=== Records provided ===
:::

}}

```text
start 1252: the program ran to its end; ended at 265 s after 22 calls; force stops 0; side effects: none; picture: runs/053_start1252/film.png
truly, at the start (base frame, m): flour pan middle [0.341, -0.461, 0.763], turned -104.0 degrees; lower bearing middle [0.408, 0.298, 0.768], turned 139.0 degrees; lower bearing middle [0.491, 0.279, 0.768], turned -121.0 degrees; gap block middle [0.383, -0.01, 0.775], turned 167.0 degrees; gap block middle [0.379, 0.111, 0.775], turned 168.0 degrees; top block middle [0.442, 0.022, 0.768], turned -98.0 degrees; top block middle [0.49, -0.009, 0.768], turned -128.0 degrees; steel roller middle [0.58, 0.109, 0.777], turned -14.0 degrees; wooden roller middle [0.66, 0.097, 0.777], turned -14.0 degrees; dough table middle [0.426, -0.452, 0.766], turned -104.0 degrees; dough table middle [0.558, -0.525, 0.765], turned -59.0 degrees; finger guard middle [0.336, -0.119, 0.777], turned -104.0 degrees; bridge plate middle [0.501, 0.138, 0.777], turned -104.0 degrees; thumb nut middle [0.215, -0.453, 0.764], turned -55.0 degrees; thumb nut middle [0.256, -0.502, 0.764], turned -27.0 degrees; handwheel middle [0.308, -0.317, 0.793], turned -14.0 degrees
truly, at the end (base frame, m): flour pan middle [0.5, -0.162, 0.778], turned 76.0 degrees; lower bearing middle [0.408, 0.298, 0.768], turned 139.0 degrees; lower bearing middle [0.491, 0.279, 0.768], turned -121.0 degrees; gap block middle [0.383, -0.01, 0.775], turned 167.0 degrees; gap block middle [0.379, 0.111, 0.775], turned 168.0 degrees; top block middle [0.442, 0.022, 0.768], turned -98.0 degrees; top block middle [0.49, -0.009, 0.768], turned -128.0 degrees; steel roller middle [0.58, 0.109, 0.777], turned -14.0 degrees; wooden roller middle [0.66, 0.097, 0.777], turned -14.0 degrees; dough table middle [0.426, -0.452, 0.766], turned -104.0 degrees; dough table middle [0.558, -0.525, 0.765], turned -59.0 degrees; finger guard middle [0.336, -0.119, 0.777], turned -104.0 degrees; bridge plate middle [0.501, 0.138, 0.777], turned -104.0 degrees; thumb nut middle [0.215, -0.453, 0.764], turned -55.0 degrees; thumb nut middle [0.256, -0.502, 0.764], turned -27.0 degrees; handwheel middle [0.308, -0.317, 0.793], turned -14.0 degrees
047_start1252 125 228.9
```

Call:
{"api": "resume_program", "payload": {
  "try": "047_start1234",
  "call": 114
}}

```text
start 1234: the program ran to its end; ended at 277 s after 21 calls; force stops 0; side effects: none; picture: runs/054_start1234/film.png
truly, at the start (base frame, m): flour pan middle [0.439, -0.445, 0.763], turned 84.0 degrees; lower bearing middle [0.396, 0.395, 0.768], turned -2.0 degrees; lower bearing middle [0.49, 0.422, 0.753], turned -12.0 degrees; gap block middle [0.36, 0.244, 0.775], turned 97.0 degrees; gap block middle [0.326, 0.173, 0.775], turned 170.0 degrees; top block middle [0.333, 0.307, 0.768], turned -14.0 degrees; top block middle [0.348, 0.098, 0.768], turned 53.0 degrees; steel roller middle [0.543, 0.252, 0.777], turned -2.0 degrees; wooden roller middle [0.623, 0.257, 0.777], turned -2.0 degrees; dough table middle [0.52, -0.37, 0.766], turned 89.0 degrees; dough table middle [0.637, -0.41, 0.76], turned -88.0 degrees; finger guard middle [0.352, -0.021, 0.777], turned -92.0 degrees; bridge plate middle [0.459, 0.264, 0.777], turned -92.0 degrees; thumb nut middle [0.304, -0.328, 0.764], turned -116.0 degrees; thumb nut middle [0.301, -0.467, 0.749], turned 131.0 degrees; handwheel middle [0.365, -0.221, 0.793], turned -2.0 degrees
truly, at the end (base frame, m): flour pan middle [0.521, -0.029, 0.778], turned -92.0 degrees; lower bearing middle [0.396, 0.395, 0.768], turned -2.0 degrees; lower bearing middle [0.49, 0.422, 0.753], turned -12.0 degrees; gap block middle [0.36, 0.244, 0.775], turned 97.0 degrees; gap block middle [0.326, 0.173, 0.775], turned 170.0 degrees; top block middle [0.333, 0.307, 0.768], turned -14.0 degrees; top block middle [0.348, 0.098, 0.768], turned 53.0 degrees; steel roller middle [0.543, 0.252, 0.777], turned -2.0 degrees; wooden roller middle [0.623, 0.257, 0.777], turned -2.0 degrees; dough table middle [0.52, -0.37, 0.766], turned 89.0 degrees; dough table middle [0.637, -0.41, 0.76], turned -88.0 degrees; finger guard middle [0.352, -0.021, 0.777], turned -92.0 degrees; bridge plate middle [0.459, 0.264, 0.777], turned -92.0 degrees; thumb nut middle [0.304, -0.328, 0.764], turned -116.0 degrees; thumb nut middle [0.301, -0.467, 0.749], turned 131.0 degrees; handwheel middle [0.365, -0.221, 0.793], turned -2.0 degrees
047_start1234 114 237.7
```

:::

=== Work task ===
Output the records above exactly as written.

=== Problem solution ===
}}

```text
start 1252: the program ran to its end; ended at 265 s after 22 calls; force stops 0; side effects: none; picture: runs/053_start1252/film.png
truly, at the start (base frame, m): flour pan middle [0.341, -0.461, 0.763], turned -104.0 degrees; lower bearing middle [0.408, 0.298, 0.768], turned 139.0 degrees; lower bearing middle [0.491, 0.279, 0.768], turned -121.0 degrees; gap block middle [0.383, -0.01, 0.775], turned 167.0 degrees; gap block middle [0.379, 0.111, 0.775], turned 168.0 degrees; top block middle [0.442, 0.022, 0.768], turned -98.0 degrees; top block middle [0.49, -0.009, 0.768], turned -128.0 degrees; steel roller middle [0.58, 0.109, 0.777], turned -14.0 degrees; wooden roller middle [0.66, 0.097, 0.777], turned -14.0 degrees; dough table middle [0.426, -0.452, 0.766], turned -104.0 degrees; dough table middle [0.558, -0.525, 0.765], turned -59.0 degrees; finger guard middle [0.336, -0.119, 0.777], turned -104.0 degrees; bridge plate middle [0.501, 0.138, 0.777], turned -104.0 degrees; thumb nut middle [0.215, -0.453, 0.764], turned -55.0 degrees; thumb nut middle [0.256, -0.502, 0.764], turned -27.0 degrees; handwheel middle [0.308, -0.317, 0.793], turned -14.0 degrees
truly, at the end (base frame, m): flour pan middle [0.5, -0.162, 0.778], turned 76.0 degrees; lower bearing middle [0.408, 0.298, 0.768], turned 139.0 degrees; lower bearing middle [0.491, 0.279, 0.768], turned -121.0 degrees; gap block middle [0.383, -0.01, 0.775], turned 167.0 degrees; gap block middle [0.379, 0.111, 0.775], turned 168.0 degrees; top block middle [0.442, 0.022, 0.768], turned -98.0 degrees; top block middle [0.49, -0.009, 0.768], turned -128.0 degrees; steel roller middle [0.58, 0.109, 0.777], turned -14.0 degrees; wooden roller middle [0.66, 0.097, 0.777], turned -14.0 degrees; dough table middle [0.426, -0.452, 0.766], turned -104.0 degrees; dough table middle [0.558, -0.525, 0.765], turned -59.0 degrees; finger guard middle [0.336, -0.119, 0.777], turned -104.0 degrees; bridge plate middle [0.501, 0.138, 0.777], turned -104.0 degrees; thumb nut middle [0.215, -0.453, 0.764], turned -55.0 degrees; thumb nut middle [0.256, -0.502, 0.764], turned -27.0 degrees; handwheel middle [0.308, -0.317, 0.793], turned -14.0 degrees
047_start1252 125 228.9
```

Call:
{"api": "resume_program", "payload": {
  "try": "047_start1234",
  "call": 114
}}

```text
start 1234: the program ran to its end; ended at 277 s after 21 calls; force stops 0; side effects: none; picture: runs/054_start1234/film.png
truly, at the start (base frame, m): flour pan middle [0.439, -0.445, 0.763], turned 84.0 degrees; lower bearing middle [0.396, 0.395, 0.768], turned -2.0 degrees; lower bearing middle [0.49, 0.422, 0.753], turned -12.0 degrees; gap block middle [0.36, 0.244, 0.775], turned 97.0 degrees; gap block middle [0.326, 0.173, 0.775], turned 170.0 degrees; top block middle [0.333, 0.307, 0.768], turned -14.0 degrees; top block middle [0.348, 0.098, 0.768], turned 53.0 degrees; steel roller middle [0.543, 0.252, 0.777], turned -2.0 degrees; wooden roller middle [0.623, 0.257, 0.777], turned -2.0 degrees; dough table middle [0.52, -0.37, 0.766], turned 89.0 degrees; dough table middle [0.637, -0.41, 0.76], turned -88.0 degrees; finger guard middle [0.352, -0.021, 0.777], turned -92.0 degrees; bridge plate middle [0.459, 0.264, 0.777], turned -92.0 degrees; thumb nut middle [0.304, -0.328, 0.764], turned -116.0 degrees; thumb nut middle [0.301, -0.467, 0.749], turned 131.0 degrees; handwheel middle [0.365, -0.221, 0.793], turned -2.0 degrees
truly, at the end (base frame, m): flour pan middle [0.521, -0.029, 0.778], turned -92.0 degrees; lower bearing middle [0.396, 0.395, 0.768], turned -2.0 degrees; lower bearing middle [0.49, 0.422, 0.753], turned -12.0 degrees; gap block middle [0.36, 0.244, 0.775], turned 97.0 degrees; gap block middle [0.326, 0.173, 0.775], turned 170.0 degrees; top block middle [0.333, 0.307, 0.768], turned -14.0 degrees; top block middle [0.348, 0.098, 0.768], turned 53.0 degrees; steel roller middle [0.543, 0.252, 0.777], turned -2.0 degrees; wooden roller middle [0.623, 0.257, 0.777], turned -2.0 degrees; dough table middle [0.52, -0.37, 0.766], turned 89.0 degrees; dough table middle [0.637, -0.41, 0.76], turned -88.0 degrees; finger guard middle [0.352, -0.021, 0.777], turned -92.0 degrees; bridge plate middle [0.459, 0.264, 0.777], turned -92.0 degrees; thumb nut middle [0.304, -0.328, 0.764], turned -116.0 degrees; thumb nut middle [0.301, -0.467, 0.749], turned 131.0 degrees; handwheel middle [0.365, -0.221, 0.793], turned -2.0 degrees
047_start1234 114 237.7
```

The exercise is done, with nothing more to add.